Elizabeth experienced a flicker of girlish excitement she had not felt in a long time, and saw Walsingham’s dark, intelligent gaze narrow on her face.

She steadied herself and tried to look unconcerned. Robert was a married man again now, just as he had been in the first years of her
reign
. It would not do to encourage the same vicious old gossip by allowing him free access to her chamber late at night. But just this once would not do any harm.

And if it should come to his wife’s ears that he was visiting the Queen at night again, so much the better.

‘Very well,’ she said coolly, and nodded to Helena. ‘You may invite his lordship to enter.’

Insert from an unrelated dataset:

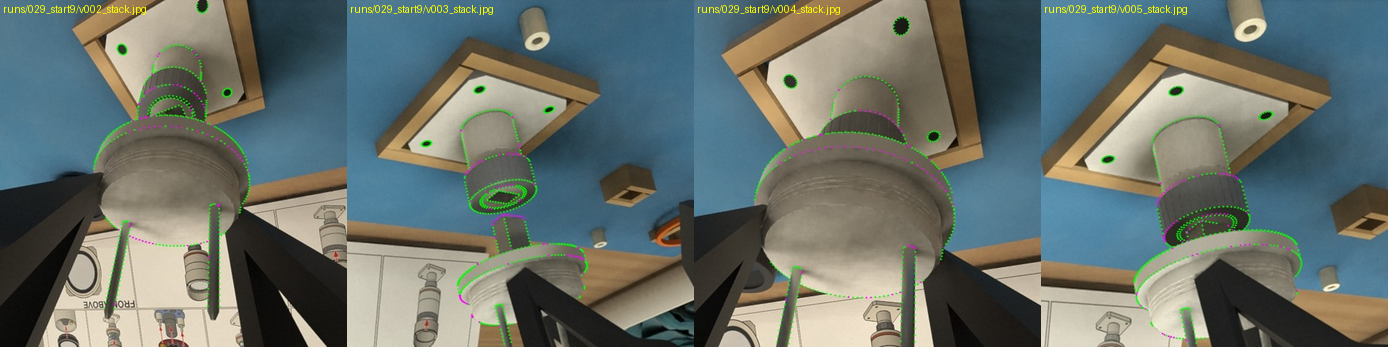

Robert strode to her bedside. His appearance was still as haggard as it had been ever since the death of his little son in July, she noted, and surprised a sympathy in herself for his loss. Yet it was six months since the boy had died. Was he never to recover from that blow? But then, Lettice must be too old to bear another heir to the earldom, and so his line would be broken. His grief must be bitter indeed.

Robert went down on one knee, his cap in hand. When she gestured him to rise, he kissed her hand and muttered, ‘My queen!’

Walsingham’s eyebrows rose. He cleared his throat, and Robert looked searchingly in his direction.

‘What, you here too?’

With a slight bow, Walsingham nodded. ‘My business is almost concluded,’ he reassured Leicester, then turned to Elizabeth. ‘All that remains to be said to Your Majesty is that I have decided to bait a trap for our Catholic friends. It may take some time to lay the foundations for this trap, and it will be costly. There are men to be paid, and travel arrangements, and other sundry expenses. But if I could be assured of remuneration …’

His voice tailed off meaningfully. She transferred her stare from Robert to Walsingham, suddenly realizing his true purpose in visiting her tonight. ‘You want more money?’ she demanded. ‘Already? What happened to the last expenses I granted you?’